Перед выходом в море за круглым столом в кают-компаний собрались офицеры. Пустовало только кресло Грачева, которое никто ни при каких обстоятельствах не занимал. Товарищи как бы подчеркивали, что помнят о нем и рассчитывают на скорое его возвращение.
— …Вот и все, что я могу вам доложить, — отходя от карты, закончил Георгий Степанович, обращаясь к офицерам. — Операция наступательного характера. И я рассчитываю, что вы, товарищи, сделаете все от вас зависящее, чтобы не уронить честь флага «Буревестника». Действовать, как в феодосийском десанте, смело, инициативно. Гитлеровец любит букву устава и на море. Он от нее не отступит. И когда вы вдруг переворачиваете его представление о том или ином тактическом приеме, он теряется, тупеет, злится и не может понять: почему же получается не так, как он хочет, как его учили, как ему вдалбливали в голову? Если бы мы на подходе к Феодосии, открыв стрельбу, замешкались, входя в порт, противник наверняка успел бы собраться с силами, наладить управление и как-то организовать оборону. А в море при встрече с врагом внезапность нападения особенно ошеломляет противника и тем самым ускоряет его гибель.

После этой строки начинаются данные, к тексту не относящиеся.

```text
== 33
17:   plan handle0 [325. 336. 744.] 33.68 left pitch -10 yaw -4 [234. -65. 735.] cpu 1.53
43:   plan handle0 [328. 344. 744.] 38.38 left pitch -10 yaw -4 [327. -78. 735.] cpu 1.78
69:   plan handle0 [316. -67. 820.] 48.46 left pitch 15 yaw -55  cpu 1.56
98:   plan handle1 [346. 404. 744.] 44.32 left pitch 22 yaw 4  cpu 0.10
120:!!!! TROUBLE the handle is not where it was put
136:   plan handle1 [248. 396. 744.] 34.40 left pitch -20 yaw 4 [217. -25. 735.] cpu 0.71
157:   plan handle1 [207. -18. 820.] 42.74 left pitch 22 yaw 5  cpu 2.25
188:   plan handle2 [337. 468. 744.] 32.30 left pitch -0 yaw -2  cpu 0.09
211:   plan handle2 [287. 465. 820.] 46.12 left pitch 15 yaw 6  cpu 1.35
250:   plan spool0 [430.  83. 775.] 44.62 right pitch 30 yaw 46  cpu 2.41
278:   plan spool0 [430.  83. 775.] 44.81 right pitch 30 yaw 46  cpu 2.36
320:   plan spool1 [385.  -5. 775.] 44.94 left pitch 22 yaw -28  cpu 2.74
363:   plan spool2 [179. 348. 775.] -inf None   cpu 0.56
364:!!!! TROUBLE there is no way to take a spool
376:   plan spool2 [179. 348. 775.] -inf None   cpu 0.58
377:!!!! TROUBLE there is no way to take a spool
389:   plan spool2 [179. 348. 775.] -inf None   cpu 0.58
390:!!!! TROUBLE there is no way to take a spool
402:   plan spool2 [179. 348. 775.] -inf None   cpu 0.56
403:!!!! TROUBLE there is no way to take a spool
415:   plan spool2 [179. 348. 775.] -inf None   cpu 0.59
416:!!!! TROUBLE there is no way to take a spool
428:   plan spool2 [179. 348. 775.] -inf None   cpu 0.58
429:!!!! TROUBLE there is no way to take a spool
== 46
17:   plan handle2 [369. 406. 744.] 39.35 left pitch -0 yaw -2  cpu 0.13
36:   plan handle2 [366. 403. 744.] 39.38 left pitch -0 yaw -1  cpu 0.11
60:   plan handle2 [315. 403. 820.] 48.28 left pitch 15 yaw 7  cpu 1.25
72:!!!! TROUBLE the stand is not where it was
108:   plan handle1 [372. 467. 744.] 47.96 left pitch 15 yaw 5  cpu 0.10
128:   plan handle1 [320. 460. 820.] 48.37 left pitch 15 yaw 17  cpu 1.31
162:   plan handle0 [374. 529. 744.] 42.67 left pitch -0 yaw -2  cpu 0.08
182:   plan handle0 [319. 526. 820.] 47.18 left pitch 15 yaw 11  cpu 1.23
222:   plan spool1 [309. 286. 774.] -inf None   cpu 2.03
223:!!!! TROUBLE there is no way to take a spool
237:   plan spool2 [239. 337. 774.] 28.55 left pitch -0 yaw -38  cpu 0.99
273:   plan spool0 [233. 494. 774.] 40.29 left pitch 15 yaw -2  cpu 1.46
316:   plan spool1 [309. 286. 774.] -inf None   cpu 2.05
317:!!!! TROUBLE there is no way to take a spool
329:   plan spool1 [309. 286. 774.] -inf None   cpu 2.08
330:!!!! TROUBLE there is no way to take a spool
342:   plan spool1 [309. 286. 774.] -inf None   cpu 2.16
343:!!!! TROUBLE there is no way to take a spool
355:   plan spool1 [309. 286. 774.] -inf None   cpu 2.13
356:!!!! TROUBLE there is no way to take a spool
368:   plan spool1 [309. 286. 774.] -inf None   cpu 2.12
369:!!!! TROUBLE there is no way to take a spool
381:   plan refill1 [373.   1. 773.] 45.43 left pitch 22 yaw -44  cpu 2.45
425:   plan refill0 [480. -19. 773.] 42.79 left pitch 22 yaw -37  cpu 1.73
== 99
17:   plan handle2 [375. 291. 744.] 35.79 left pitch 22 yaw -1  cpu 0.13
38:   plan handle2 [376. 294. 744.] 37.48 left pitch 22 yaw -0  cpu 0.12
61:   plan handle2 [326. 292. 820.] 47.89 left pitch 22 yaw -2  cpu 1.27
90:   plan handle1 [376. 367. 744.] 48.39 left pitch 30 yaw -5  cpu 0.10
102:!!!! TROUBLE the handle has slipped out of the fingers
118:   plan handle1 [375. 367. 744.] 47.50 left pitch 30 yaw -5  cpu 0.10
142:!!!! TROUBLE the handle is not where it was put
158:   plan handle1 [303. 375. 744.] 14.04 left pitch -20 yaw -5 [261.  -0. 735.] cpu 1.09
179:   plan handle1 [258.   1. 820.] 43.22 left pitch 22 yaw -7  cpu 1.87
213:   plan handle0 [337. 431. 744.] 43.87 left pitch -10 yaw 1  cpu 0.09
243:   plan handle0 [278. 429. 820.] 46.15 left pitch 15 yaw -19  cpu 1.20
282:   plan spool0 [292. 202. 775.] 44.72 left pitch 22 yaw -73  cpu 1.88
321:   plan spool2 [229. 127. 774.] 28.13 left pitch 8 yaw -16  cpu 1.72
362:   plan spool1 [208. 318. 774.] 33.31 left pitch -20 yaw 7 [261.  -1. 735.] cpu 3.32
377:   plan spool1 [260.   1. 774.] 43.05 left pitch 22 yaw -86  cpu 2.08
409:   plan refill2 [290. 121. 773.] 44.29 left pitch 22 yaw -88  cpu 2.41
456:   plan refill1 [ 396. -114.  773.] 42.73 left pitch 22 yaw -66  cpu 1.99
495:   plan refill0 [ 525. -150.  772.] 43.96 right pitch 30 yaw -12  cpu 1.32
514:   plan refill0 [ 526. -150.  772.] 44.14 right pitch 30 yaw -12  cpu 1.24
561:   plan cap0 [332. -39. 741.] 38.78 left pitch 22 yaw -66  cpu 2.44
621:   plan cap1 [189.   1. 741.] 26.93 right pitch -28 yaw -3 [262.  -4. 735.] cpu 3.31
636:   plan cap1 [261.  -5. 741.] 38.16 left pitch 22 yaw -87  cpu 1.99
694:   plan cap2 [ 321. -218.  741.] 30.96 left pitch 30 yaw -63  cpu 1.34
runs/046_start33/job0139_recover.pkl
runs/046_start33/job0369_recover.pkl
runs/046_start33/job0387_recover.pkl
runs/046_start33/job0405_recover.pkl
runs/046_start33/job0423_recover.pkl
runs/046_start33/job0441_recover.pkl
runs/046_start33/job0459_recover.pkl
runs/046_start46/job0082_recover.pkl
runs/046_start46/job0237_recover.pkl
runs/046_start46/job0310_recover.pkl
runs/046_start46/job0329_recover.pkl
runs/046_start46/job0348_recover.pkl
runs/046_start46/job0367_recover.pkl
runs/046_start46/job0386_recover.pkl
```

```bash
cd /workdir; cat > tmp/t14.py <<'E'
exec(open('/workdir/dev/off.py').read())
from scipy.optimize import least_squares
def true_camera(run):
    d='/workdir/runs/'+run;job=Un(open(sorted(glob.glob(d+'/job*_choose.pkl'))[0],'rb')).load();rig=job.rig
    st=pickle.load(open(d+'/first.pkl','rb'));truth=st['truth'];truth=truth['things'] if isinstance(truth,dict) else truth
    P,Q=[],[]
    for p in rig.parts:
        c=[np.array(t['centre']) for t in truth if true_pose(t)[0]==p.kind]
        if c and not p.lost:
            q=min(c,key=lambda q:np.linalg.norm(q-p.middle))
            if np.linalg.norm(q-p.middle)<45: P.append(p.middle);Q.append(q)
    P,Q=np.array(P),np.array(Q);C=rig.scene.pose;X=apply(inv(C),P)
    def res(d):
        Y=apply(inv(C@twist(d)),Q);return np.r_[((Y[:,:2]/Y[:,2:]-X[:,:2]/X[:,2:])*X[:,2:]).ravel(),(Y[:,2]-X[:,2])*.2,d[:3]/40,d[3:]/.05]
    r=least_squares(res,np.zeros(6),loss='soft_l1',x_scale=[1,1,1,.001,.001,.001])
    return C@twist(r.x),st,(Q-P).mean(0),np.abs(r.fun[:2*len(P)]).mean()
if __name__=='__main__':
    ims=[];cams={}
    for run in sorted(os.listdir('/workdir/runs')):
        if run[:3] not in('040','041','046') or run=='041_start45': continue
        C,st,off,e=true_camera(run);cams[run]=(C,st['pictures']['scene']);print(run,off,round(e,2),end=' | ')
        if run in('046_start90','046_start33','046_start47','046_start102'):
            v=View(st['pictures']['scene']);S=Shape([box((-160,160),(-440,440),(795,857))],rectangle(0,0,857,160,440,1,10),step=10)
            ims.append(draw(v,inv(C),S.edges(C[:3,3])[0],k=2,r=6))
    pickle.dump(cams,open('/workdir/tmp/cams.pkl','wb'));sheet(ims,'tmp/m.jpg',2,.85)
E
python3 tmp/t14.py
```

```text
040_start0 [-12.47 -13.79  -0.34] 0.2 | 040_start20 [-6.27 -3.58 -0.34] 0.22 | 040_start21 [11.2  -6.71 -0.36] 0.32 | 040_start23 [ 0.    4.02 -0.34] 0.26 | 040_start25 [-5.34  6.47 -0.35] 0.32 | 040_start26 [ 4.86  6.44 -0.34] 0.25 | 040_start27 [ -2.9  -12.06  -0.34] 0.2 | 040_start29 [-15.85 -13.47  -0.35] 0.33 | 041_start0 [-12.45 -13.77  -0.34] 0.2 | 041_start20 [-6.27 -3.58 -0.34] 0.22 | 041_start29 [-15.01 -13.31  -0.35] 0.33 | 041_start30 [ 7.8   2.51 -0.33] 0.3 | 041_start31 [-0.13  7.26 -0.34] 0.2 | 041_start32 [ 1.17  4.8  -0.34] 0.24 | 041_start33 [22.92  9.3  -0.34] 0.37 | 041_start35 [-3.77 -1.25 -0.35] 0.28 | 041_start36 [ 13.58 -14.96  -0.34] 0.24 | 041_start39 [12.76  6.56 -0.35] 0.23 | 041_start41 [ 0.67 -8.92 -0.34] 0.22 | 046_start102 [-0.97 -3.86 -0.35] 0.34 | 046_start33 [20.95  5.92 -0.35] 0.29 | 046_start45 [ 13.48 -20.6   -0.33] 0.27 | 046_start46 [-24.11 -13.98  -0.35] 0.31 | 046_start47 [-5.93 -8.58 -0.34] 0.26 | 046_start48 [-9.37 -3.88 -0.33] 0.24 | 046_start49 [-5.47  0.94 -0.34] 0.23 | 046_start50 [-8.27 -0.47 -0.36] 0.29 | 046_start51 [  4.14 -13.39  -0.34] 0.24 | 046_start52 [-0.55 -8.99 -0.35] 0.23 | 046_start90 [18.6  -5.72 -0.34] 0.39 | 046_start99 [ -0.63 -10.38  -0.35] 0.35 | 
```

Карты были унесены в штурманскую рубку, и каждый получил разрешение отдохнуть перед съемкой с якоря, но никто не покинул круглого стола кают-компании. Офицеры вспоминали прошлые походы, ругали почту за позднюю доставку писем, говорили о Севастополе, который в последние дни все чаще и чаще упоминался в сводках Совинформбюро, а вестовой Музыченко, как всегда, разливал черный, как деготь, чай.
Скоро рассвет.
Фосфорится возбужденная винтами вода, пенится, вскипает пузырями и, рассыпаясь, образует за кормой гигантский голубой веер. По буруну, по тугому встречному ветру стоящие на мостике Смоленский, Павлюков и Жолудь ощущают ход корабля.
— Сегодня мы вроде как в охранении идем, — указав на «Чапаева» и «Грозного», сказал Илья Ильич и, придерживая фуражку, спустился на верхнюю палубу.
— Здравствуй, Володя! — окликнул он парторга Соколова. — Погода-то! Только немецких «дельфинов» ловить.
— С ветерком идем, товарищ комиссар, — весело отозвался Соколов.
Павлюков испытующе посмотрел на него и уже тише проговорил:
— Ну как?
— Беседовал с комендорами главного калибра.
— Настроение?
— Настроение? Да они в огонь и воду пойдут. Только сказать.
Павлюков улыбнулся. Заметив Ханаева, он подозвал его:
— А вот, кстати, Иван Кириллович, я к вам, в котельное, хочу Соколова послать.
— Готов проводить, — пожал плечами старик. — А, простите, зачем это?
— Иван Кириллович! Поход может быть тяжелым, — понизив голос, серьезно сказал комиссар. — Не мешает перед таким походом лишний раз по-товарищески, тепло с матросом поговорить. Хорошее слово много весит.